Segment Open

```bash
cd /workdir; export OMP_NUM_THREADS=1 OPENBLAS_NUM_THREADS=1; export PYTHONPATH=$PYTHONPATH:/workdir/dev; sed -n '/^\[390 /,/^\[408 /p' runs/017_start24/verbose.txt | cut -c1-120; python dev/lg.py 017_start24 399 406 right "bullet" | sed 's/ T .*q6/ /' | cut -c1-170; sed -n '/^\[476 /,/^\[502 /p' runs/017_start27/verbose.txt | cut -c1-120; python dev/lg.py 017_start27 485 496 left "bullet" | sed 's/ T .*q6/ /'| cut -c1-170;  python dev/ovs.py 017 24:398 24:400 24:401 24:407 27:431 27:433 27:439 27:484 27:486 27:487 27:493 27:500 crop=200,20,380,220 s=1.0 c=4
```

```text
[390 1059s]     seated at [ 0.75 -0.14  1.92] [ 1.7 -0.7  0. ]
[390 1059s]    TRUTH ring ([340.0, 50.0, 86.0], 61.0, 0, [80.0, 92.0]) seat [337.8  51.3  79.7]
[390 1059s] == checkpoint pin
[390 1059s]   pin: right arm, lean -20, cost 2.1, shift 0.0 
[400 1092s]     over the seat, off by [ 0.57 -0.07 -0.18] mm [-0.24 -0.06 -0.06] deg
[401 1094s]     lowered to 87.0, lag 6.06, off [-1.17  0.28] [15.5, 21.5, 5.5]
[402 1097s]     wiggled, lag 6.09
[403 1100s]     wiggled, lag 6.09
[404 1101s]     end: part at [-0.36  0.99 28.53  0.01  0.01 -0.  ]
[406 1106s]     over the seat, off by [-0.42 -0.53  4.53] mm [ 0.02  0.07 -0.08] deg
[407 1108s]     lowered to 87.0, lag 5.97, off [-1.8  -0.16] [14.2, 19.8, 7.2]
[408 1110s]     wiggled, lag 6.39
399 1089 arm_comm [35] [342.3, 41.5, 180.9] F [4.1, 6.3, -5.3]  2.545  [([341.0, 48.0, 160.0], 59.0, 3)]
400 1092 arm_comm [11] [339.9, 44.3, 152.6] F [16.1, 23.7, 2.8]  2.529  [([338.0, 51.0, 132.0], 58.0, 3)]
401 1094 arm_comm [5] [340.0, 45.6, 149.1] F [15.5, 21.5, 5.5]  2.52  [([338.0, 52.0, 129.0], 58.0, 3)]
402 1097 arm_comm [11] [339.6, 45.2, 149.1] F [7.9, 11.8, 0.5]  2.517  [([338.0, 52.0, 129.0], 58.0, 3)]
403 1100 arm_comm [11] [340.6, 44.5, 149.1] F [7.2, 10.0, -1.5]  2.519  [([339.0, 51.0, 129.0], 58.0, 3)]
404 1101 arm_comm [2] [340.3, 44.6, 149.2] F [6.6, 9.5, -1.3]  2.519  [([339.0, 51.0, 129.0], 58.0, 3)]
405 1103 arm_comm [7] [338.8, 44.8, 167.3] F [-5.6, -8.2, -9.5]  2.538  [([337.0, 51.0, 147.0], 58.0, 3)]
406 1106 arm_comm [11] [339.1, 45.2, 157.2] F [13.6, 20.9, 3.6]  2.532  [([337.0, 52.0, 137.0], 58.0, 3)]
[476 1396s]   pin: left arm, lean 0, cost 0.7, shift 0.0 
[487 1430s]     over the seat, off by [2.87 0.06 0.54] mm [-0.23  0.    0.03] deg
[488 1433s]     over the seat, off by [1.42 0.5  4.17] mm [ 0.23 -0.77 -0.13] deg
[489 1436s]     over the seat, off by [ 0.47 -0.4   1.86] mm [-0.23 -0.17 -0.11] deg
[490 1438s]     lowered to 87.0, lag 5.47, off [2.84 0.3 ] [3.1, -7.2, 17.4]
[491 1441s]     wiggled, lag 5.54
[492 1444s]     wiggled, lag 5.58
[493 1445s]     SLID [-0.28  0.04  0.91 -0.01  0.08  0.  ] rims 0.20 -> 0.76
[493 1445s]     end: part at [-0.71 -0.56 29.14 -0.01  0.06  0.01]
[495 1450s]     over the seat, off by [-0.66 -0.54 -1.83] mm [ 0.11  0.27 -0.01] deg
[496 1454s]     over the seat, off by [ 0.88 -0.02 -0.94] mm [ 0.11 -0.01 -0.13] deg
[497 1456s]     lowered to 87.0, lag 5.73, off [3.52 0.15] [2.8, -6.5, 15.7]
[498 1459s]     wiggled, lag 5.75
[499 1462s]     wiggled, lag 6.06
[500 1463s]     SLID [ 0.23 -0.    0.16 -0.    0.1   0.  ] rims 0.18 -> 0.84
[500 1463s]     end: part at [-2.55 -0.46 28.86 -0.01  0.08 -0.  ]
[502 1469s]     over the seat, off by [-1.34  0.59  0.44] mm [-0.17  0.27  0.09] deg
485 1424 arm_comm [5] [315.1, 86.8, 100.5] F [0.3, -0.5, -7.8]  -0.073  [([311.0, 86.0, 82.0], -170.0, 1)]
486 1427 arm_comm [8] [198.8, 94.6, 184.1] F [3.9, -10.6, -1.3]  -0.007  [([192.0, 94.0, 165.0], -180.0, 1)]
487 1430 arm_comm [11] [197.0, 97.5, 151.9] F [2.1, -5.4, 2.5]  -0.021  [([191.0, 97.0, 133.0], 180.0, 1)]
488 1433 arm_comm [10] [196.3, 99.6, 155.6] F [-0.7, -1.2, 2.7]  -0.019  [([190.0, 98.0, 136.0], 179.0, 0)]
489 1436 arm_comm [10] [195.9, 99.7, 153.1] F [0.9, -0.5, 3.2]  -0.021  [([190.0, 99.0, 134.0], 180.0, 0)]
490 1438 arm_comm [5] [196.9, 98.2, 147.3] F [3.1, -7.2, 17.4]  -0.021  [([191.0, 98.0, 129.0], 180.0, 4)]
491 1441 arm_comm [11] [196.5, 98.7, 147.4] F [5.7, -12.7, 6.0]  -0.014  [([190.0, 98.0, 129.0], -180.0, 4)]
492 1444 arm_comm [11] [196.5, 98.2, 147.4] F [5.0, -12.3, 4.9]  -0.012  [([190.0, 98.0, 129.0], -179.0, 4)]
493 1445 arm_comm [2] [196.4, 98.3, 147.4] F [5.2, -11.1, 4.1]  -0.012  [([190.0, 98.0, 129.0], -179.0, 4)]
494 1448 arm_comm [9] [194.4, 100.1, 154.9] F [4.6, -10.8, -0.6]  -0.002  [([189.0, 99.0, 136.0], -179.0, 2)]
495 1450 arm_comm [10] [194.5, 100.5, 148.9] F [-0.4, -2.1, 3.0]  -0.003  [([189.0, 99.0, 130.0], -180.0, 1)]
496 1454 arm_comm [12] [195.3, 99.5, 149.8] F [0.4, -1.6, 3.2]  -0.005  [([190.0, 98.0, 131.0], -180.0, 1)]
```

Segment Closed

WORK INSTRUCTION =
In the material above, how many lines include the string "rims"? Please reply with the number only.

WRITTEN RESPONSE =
2